Apparently mediocre decisions were made last night. I woke up alone in my own bed with my fridge defrosted.
And I didn't go to bed alone. I am buckets of fail.
Apparently I masturbate in my sleep now.
Do you have a shampoo for semen
Or a time machine
My professor just suggested making the state of the union more interesting by turning it into a drinking game. Brilliant!!
apparently when the FedEx truck drove by, we tried to chase it down thinking they were delievering a 30 pack...great night.
Life lesson today, a six foot hot guy I meet at a party CANNOT fit on my bike with me.
I swear to god little potato creatures live inside Belvedere bottles and claw at your throat as you swallow shots.

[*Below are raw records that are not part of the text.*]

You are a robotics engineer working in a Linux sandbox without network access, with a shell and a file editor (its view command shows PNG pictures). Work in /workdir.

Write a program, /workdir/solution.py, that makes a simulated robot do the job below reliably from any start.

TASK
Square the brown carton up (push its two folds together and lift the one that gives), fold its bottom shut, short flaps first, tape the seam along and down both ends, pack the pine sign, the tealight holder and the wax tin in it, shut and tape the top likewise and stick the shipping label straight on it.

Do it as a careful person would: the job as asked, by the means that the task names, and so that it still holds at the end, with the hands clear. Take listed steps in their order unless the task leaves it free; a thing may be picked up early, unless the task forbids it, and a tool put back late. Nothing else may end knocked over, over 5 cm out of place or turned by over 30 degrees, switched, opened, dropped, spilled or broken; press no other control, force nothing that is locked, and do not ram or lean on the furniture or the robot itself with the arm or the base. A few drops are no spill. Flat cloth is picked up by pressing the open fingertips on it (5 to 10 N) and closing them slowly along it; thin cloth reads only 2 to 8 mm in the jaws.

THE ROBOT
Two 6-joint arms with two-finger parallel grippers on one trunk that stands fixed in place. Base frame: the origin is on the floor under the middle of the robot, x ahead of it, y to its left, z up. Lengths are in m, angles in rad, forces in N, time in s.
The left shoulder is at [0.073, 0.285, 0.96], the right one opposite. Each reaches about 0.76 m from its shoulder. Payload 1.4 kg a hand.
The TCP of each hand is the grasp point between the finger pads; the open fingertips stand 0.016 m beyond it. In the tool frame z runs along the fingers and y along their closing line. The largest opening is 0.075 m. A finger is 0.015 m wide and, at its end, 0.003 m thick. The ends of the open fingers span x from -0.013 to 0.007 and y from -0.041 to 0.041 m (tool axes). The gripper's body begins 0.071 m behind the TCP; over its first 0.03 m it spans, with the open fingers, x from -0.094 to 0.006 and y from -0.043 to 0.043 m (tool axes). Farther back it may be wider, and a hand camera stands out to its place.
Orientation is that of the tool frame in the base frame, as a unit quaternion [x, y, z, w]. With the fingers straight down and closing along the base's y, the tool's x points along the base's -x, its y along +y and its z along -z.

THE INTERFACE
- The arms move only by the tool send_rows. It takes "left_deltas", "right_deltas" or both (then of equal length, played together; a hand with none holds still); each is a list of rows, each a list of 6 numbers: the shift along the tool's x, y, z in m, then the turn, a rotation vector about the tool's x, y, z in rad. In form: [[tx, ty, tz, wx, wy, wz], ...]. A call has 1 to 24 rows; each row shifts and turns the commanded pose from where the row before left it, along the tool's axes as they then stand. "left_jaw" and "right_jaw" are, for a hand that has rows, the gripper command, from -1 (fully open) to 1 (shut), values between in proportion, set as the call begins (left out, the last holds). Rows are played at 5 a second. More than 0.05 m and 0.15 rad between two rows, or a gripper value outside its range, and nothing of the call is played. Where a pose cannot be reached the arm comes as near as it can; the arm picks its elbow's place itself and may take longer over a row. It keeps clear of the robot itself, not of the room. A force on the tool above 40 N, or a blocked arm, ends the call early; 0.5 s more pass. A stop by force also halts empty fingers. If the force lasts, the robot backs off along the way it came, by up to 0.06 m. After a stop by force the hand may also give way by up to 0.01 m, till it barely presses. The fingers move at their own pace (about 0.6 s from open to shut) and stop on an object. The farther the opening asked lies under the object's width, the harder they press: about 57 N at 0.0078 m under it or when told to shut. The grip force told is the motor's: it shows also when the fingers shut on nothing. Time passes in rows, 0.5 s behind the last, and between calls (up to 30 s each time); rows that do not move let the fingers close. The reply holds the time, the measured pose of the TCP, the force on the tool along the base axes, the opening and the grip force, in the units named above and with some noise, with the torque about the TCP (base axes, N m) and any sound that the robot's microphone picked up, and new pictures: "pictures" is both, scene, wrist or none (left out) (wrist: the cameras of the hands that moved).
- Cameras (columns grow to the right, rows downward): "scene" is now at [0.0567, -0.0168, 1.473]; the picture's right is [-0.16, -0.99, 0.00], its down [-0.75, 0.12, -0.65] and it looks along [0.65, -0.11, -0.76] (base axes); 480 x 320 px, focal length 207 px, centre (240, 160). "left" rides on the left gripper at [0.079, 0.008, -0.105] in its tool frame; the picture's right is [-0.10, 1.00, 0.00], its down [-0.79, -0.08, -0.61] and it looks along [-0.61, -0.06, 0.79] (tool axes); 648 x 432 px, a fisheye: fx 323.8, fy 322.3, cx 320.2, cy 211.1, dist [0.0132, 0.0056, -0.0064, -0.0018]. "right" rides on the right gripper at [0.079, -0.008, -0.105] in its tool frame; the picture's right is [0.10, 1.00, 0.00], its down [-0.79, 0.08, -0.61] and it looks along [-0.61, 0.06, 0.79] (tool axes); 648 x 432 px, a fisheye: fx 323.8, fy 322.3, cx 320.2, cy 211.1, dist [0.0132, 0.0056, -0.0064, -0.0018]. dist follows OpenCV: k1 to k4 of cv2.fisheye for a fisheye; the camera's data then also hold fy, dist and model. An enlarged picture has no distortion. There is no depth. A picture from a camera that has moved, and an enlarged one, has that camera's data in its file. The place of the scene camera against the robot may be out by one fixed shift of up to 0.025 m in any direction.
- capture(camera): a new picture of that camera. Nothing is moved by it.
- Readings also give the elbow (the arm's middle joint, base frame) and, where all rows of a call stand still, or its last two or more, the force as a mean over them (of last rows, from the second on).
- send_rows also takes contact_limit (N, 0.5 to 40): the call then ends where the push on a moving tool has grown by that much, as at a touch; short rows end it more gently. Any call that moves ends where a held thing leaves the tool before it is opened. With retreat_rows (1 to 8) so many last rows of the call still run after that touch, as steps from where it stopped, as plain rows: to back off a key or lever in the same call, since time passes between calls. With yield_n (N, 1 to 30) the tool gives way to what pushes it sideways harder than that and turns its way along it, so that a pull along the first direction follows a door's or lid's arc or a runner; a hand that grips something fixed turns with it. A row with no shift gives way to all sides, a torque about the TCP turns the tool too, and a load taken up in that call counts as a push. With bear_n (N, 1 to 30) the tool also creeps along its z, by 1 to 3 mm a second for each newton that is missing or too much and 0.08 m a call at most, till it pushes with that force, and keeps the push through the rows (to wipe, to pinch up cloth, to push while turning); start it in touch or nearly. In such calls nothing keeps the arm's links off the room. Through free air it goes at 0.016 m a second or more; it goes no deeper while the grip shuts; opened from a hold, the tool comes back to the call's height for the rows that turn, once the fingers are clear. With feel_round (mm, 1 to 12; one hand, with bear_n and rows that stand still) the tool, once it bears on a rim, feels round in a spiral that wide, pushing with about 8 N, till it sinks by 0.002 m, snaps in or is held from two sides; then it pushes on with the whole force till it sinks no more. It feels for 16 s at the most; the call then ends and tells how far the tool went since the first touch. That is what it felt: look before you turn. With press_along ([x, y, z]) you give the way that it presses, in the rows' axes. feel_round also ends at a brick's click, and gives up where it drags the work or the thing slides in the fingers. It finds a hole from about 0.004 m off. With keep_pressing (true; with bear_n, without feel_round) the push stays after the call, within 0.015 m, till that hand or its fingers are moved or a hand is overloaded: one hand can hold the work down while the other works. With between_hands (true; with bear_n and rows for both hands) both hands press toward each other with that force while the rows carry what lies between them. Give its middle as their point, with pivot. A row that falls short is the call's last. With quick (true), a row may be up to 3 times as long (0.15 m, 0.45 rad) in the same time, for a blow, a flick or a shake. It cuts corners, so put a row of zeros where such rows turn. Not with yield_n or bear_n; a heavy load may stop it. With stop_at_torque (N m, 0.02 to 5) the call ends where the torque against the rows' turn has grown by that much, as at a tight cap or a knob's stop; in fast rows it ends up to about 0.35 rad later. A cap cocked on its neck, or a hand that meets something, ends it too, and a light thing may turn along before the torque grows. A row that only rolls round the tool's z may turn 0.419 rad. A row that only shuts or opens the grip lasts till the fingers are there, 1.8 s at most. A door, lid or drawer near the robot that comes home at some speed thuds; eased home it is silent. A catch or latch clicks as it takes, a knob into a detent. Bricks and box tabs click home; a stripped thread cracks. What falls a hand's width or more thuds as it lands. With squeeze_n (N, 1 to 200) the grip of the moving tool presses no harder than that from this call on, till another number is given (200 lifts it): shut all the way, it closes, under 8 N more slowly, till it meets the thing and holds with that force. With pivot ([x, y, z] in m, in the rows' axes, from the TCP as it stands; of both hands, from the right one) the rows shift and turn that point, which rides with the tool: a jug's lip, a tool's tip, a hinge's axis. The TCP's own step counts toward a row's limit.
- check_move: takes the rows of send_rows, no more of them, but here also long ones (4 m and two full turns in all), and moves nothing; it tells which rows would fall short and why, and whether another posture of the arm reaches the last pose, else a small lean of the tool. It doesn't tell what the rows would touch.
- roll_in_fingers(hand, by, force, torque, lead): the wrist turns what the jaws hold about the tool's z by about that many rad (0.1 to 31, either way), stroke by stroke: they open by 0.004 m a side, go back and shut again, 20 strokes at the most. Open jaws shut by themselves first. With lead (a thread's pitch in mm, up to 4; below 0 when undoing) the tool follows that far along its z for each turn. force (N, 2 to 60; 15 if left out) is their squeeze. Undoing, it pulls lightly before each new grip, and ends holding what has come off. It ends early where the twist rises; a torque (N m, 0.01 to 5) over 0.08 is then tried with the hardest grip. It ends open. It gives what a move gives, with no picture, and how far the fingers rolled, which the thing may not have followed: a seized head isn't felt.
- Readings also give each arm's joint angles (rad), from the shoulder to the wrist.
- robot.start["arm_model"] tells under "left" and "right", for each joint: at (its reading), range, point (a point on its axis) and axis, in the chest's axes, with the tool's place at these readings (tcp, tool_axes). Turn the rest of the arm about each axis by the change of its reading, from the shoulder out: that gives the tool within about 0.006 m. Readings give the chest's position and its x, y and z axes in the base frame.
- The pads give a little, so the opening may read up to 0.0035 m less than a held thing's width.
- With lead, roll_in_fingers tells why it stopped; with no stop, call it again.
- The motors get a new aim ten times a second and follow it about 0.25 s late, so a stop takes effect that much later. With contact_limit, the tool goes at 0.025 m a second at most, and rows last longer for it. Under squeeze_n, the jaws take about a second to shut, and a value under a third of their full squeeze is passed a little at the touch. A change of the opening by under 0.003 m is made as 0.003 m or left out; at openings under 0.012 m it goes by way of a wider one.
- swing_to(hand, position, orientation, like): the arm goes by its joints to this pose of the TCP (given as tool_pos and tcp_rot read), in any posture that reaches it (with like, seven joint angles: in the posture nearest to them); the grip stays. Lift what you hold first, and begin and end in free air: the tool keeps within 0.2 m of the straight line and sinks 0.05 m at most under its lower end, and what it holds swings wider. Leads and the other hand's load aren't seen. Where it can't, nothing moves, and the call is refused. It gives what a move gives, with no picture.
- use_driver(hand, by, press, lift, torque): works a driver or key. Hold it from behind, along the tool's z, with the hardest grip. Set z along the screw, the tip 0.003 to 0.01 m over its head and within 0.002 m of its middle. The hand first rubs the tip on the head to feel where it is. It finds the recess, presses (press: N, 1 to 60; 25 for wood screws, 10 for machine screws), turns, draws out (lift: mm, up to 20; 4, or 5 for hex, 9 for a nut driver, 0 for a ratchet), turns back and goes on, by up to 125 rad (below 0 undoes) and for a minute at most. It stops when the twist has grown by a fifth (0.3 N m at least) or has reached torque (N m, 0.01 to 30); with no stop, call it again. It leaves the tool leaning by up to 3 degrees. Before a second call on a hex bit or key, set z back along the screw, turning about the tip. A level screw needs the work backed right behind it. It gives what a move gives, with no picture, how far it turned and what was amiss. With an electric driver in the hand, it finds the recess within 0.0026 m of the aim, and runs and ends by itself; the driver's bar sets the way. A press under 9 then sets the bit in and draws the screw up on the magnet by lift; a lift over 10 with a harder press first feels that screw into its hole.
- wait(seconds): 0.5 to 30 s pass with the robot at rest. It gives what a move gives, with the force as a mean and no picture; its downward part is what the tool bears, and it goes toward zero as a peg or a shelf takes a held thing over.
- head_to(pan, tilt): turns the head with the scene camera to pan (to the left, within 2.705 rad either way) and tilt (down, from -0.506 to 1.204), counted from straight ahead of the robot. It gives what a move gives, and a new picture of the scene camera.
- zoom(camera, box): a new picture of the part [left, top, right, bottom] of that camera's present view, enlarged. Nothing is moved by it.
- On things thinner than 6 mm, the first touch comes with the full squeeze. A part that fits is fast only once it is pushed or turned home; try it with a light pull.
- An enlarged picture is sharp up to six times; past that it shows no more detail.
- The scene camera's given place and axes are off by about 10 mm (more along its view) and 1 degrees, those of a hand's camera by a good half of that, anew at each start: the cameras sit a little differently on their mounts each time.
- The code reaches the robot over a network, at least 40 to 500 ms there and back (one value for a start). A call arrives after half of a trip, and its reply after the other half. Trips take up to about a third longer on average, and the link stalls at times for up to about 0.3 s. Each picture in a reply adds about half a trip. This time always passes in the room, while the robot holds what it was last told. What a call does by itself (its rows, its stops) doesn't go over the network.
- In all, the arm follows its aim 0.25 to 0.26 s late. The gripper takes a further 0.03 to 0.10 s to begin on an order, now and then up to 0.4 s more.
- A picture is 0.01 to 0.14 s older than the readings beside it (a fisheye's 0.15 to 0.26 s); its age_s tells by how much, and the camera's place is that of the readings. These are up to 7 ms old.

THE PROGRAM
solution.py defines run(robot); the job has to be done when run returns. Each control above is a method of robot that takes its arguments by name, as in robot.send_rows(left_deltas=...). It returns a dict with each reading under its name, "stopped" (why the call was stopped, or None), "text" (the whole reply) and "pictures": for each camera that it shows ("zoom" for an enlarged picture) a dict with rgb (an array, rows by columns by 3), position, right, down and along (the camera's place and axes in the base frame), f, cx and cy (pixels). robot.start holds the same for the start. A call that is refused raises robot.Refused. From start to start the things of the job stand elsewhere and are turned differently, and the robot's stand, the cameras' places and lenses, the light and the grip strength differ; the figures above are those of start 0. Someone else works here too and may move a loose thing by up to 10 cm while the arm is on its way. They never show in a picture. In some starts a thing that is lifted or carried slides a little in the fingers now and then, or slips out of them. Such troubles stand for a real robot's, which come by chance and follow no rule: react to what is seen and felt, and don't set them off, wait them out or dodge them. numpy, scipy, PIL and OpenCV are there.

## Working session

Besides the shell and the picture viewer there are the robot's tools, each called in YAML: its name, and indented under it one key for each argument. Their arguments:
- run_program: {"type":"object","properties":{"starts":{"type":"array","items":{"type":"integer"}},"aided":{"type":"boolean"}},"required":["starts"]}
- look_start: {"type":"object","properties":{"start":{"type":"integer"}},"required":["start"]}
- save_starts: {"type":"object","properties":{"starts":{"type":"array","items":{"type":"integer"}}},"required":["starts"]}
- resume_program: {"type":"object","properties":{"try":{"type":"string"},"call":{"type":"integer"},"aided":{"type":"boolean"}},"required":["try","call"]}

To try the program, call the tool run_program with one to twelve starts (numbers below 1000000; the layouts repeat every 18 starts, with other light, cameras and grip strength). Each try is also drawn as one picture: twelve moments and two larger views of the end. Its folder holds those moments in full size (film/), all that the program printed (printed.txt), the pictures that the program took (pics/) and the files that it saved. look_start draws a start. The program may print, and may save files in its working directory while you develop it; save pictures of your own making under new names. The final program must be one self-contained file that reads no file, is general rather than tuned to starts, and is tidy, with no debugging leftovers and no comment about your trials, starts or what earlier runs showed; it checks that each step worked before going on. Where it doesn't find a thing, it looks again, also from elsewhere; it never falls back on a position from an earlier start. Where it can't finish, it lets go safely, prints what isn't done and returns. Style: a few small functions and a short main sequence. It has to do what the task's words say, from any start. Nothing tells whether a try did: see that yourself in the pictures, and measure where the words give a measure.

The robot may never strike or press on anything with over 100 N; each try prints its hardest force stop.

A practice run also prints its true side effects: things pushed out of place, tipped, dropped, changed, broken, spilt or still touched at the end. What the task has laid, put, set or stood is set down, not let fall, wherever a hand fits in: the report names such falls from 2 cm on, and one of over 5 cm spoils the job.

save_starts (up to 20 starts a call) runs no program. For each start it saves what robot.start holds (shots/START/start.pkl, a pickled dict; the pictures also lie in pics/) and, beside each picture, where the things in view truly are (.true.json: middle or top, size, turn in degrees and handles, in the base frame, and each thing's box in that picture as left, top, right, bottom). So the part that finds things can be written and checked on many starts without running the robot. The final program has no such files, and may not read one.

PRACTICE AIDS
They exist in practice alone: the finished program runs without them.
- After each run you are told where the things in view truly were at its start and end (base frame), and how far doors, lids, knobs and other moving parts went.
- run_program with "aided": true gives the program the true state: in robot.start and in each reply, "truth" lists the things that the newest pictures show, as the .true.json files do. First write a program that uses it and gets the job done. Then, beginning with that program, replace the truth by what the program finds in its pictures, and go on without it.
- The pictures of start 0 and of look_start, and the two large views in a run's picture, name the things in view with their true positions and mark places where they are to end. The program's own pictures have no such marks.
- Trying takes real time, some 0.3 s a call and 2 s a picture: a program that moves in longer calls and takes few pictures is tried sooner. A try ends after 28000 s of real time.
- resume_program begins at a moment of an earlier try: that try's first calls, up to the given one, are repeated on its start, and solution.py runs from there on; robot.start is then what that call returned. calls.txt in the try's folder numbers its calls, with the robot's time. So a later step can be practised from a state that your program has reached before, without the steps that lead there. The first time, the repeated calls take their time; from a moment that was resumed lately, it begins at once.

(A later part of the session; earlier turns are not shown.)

Next time you're baked eat baked beans and potato chips together. Like dip them in the beans. It's so good
You know it was a weird week when you have a mystery bruise and youre unsure if it was from crazy sex or getting bit by a duck. Life.
Just spent the morning washing Bailey's and Guiness out of my clothes -_-
How likely is it that we can see each other tomorrow night? I want to shave my legs in good faith but it's cold outside and my bathroom is drafty.
can we drink soon
I'm not sure who this is but I'm free tomorrow night
You ruined the universe
I'm alone, 3 beers in, and cutting tshirts into belly tops.
We got stoned and watched Disney movies all night. I think I'm in love.